I took one more photo from the overlook, a telephoto shot of tilted beds of the Abiquiu Formation near Sierra Negra. Alas, I didn’t use enough telephoto, and the picture didn’t turn out well. But I did get a photograph of a dry arroyo west of the terrace as I hiked back.

I know: So? This one is for the book. It’s a very nice example of the kind of dry arroyo that becomes very wet indeed during heavy rain. With their extremely flat sandy bottoms, they’re an important landform in the Jemez area.

On the road again, pausing for a bit of local culture.

This is the Plaza de Santa Rosa de Lima, the heart of the ghost town of Santa Rosa de Lima. The church was apparently in use until the 1930s and is now on the National Register of Historic Places. Nearby, the town of Abiquiu, outside the original genízaro merced, has become somewhat gentrified, and there is a bed and breakfast very close by.

Ah, some history.

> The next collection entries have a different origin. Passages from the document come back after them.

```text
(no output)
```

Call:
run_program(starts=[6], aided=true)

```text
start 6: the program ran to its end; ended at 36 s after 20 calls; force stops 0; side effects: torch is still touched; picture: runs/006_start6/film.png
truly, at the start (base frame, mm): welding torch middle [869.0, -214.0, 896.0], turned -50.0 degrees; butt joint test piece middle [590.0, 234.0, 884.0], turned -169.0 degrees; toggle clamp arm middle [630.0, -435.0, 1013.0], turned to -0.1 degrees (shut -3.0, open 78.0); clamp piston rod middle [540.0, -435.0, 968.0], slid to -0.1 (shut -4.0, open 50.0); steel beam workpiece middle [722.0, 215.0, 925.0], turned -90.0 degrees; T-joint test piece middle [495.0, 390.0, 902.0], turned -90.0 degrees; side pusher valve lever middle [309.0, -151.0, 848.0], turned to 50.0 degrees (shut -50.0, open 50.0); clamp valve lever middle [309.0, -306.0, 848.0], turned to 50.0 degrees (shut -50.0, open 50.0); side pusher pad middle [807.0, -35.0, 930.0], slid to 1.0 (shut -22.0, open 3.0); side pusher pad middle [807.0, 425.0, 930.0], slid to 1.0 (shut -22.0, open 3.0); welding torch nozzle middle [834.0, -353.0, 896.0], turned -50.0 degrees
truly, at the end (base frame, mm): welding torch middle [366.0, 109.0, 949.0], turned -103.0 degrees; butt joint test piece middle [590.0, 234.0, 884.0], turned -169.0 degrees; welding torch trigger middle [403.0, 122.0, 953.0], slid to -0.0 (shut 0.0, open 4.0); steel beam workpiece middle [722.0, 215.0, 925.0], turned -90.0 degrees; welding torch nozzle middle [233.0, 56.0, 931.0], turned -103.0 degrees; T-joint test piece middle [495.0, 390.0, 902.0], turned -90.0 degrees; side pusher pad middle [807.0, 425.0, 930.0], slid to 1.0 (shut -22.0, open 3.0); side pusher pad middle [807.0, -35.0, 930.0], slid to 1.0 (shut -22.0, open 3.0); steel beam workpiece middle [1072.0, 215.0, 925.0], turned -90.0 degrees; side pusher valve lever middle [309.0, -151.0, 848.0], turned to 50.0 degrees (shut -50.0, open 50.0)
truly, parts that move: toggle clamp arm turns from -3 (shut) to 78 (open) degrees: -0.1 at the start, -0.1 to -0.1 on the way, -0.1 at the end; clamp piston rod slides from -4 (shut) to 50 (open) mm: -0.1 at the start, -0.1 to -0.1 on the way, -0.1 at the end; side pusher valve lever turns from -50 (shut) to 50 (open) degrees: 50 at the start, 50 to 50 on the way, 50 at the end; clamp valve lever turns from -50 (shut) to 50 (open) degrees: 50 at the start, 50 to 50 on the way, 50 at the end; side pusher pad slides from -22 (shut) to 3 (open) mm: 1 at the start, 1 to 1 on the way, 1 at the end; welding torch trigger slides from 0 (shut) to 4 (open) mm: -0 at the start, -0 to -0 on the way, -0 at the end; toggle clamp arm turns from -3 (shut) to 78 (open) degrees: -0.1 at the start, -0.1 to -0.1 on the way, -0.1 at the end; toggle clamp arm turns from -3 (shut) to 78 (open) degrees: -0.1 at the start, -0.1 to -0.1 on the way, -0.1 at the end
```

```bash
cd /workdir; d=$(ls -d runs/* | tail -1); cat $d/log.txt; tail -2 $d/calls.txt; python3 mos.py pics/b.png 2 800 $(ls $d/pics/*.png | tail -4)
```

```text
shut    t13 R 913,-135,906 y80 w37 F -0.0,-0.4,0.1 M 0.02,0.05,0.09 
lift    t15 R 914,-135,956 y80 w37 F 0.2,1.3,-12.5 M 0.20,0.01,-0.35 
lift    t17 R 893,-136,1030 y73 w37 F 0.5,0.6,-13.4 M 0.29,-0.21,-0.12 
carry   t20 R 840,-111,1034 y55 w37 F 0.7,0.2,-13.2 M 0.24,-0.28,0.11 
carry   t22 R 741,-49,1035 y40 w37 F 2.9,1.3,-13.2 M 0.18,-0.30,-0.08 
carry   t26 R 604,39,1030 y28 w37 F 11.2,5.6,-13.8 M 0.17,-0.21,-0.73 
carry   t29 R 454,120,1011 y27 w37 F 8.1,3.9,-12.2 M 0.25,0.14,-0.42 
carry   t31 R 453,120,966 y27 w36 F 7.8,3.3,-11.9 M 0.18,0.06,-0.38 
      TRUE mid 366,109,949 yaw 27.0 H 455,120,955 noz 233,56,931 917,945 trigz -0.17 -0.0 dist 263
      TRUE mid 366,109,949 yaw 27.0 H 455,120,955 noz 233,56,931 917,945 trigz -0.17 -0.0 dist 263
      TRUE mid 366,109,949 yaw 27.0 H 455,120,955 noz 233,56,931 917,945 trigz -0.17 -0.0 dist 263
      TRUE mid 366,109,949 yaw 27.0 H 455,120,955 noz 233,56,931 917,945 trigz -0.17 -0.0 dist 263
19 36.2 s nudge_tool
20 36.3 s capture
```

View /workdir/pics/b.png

The Spanish word genízaro has the same roots as the English janissary, used to describe slaves (usually Christian boys) under the Ottoman Empire who gained some measure of freedom and considerable social status by converting to Islam and becoming elite soldiers of the Turkish Army. The genízaros were native American boys (mostly Navajo) enslaved by the Comanche and sold to the Spanish as household servants or shepherds. They were indoctrinated in Catholicism by their Spanish masters, gained some measure of freedom, and eventually formed communities of their own, in which there was extensive intermarriage among tribes and with the Spanish. At Abiquiu, the genízaro community was awarded its own land grant or merced by the Spanish governor. The merced is still a recognized legal entity today. The Abiquiu merced owns the northern part of Mesa Alta, which I have found is very well maintained, even in comparison with the adjacent National Forest lands. And, yes, they still raise some sheep, though cattle is more common now.

I proceeded on to Abiquiu Reservoir, stopping at the visitor’s center for my morning sugar check and orange and a pit stop. To the east, an engineering road descended through a road cut with striking cross bedding.

Cross bedding describes a rock bed in which large beds lying at one angle are composed of smaller beds lying at a different angle. They’re formed by wind blowing sand across a dune or water carrying sediment across ripples on the bottom of a river, lake, or delta. This formation is the Triassic Poleo Formation, part of the Chinle Group, which is thought to be a dune formation, so the cross bedding formed under the influence of wind. I’d naively say the wind was from the south (right in these photos) but without a more extensive study of the cross bedding, it’s impossible to be sure.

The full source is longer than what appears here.